Does a citizen have the right to challenge the IRS’s demands for information? This seems to be the issue in a case before the Supreme Court. Michael Clarke, chief financial officer for Dynamo Holdings, says his company had no chance to question the motive behind an IRS summons for information

When they can’t get information from taxpayers voluntarily (or fast enough for their liking), the IRS issues a summons to force disclosure with a court order. The summonses are routinely rubber-stamped with approval by district courts. 

Clarke says they should have had a chance to argue the legitimacy of the summons before it was approved. He feels the summons was issued as retribution for resisting an audit. He just wants to ask why it was issued before his company was forced to provide information.

A year ago, the Eleventh Circuit Court of Appeals agreed with Clarke, so the IRS appealed. The Supreme Court heard oral arguments for the case on April 23.
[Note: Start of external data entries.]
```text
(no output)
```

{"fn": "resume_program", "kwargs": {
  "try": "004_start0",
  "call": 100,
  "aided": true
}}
The power the IRS has to issue summons is immense and largely unchecked. One small layer of accountability won’t fix the problem, but it certainly won’t hurt.

Unfortunately, Robert Wood thinks it unlikely that the Supreme Court will agree to curtail this power. Questions in the oral arguments seem to indicate concern about potential “harassment” of IRS employees:

Mr. Clarke says a hearing would be a very limited intrusion on the vast powers of the IRS. But the IRS says the courts should not impose a burden on the IRS just because someone alleges the IRS had an improper purpose. Mr. Clarke suggests that the IRS is saying it should be immune from questioning, and that’s hard to swallow.

The IRS called Clarke’s case “a fishing expedition about the motives of IRS agents” and said that allowing hearings to challenge summons “would bog down tax enforcement with another layer of litigation.” Imagine that – justifying the forced disclosure of taxpayer information would just take too much time!

Will the IRS be allowed to continue its unlimited intrusion into the lives of Americans, or will the Supreme Court place a limit on their vast power? 

We’ll just have to wait and see.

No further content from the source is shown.